The Phillips sisters said options are needed to keep the museum financially viable. The original fund set up by their grandmother had diminished, they said, though they declined to share details. As part of their quest to sell more tickets, the sisters said that the committee was still mulling some kind of “extension” of the museum closer to the center of Mexico City.

Luis Cacho, former head of legal affairs for the Ministry of Culture, said anything but a temporary exhibition would break the terms of the trust. Speaking by telephone, he said there was no strict definition of temporary, but that an exhibition that lasted decades “obviously wasn’t the intention of Dolores Olmedo.”

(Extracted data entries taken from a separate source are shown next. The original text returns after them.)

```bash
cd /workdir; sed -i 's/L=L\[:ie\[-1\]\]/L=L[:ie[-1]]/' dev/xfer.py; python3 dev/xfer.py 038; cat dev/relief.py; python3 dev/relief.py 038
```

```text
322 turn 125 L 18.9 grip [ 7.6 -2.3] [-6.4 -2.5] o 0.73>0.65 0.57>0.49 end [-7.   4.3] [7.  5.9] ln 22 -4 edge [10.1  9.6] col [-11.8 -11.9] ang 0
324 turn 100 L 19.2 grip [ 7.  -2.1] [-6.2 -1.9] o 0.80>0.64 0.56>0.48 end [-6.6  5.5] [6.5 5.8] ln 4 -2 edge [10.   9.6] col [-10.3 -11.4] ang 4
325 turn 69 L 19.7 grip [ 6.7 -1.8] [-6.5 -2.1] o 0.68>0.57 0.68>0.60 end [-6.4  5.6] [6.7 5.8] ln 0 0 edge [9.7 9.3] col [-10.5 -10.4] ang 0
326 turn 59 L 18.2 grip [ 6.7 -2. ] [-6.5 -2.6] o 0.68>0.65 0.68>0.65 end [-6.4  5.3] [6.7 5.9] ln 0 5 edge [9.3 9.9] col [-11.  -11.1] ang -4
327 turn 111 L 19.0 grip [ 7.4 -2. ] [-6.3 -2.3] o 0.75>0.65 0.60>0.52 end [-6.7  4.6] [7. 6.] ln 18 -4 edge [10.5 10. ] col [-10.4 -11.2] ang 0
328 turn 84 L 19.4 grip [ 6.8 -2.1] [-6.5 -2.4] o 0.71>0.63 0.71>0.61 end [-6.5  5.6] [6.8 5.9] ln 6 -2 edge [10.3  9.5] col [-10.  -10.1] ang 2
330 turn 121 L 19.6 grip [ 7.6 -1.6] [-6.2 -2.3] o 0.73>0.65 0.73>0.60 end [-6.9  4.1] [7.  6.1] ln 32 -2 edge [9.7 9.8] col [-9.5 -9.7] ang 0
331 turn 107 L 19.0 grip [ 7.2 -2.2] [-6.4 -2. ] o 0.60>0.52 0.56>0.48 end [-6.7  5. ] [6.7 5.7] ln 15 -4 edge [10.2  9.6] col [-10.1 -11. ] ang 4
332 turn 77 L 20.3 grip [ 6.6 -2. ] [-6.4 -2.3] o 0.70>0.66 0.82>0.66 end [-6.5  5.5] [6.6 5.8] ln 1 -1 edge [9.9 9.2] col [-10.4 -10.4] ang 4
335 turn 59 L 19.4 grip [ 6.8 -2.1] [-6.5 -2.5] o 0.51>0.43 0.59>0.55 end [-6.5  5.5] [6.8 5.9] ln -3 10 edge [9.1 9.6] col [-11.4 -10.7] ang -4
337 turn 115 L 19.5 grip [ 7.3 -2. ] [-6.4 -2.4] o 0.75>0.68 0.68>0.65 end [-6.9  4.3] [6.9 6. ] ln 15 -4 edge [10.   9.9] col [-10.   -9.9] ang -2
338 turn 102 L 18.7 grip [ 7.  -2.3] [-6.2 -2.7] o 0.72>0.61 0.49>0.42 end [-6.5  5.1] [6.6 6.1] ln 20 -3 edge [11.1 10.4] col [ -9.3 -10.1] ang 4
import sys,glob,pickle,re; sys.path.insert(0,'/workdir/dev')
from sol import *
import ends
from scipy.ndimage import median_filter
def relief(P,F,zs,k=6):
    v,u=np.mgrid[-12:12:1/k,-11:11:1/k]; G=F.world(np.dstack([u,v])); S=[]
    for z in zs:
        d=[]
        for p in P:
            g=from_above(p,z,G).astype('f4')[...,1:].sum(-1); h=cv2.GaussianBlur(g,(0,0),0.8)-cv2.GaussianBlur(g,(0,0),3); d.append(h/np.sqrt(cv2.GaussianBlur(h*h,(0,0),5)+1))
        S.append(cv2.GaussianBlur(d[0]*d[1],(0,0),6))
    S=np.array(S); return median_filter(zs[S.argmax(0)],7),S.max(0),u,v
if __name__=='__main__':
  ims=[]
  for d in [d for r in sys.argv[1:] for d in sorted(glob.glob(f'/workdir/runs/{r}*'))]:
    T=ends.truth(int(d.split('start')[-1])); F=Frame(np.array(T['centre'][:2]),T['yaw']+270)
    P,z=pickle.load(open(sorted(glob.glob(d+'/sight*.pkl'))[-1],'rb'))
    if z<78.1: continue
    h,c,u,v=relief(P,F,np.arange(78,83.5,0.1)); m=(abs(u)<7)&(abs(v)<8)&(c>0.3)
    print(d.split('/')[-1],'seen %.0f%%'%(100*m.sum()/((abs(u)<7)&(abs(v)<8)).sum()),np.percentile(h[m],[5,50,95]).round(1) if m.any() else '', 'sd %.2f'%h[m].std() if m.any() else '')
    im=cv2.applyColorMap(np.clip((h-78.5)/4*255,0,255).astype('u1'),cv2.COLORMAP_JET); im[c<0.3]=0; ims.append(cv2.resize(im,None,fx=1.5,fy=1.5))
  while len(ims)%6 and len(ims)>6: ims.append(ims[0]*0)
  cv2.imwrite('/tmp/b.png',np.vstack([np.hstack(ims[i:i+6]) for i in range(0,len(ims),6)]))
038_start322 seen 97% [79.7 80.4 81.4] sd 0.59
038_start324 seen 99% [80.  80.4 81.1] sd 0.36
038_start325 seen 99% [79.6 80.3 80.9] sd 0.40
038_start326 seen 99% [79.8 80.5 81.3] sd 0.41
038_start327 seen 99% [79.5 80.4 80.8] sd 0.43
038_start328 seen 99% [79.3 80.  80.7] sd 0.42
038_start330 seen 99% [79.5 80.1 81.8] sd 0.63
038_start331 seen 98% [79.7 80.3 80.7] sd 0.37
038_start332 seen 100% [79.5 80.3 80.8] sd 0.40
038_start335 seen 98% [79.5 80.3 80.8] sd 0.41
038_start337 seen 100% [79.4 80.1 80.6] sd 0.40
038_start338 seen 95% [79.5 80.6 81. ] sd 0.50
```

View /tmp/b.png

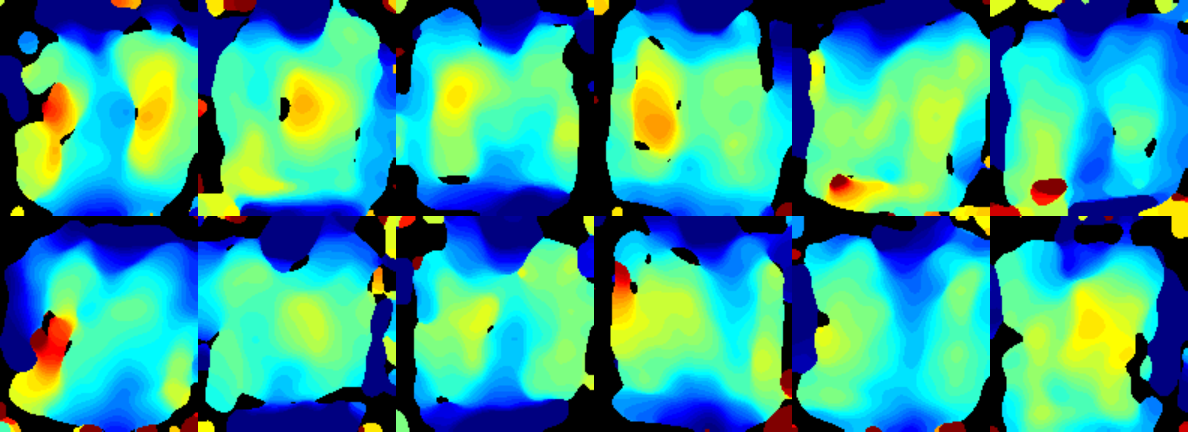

Other plans for the museum included commissioning works by contemporary artists, Guadalupe Phillips said. In a nod to the World Cup, they had added a temporary exhibit by the Mexican photographer Santiago Arau focused on the Aztec-era game pelota and a series of tableaus in papier-mâché of soccer and fans. An exhibition of Mexican female artists, including works by Beloff, is planned for early 2027.

“We need to generate revenue,” said Guadalupe Phillips. “To generate interest, to keep it alive.”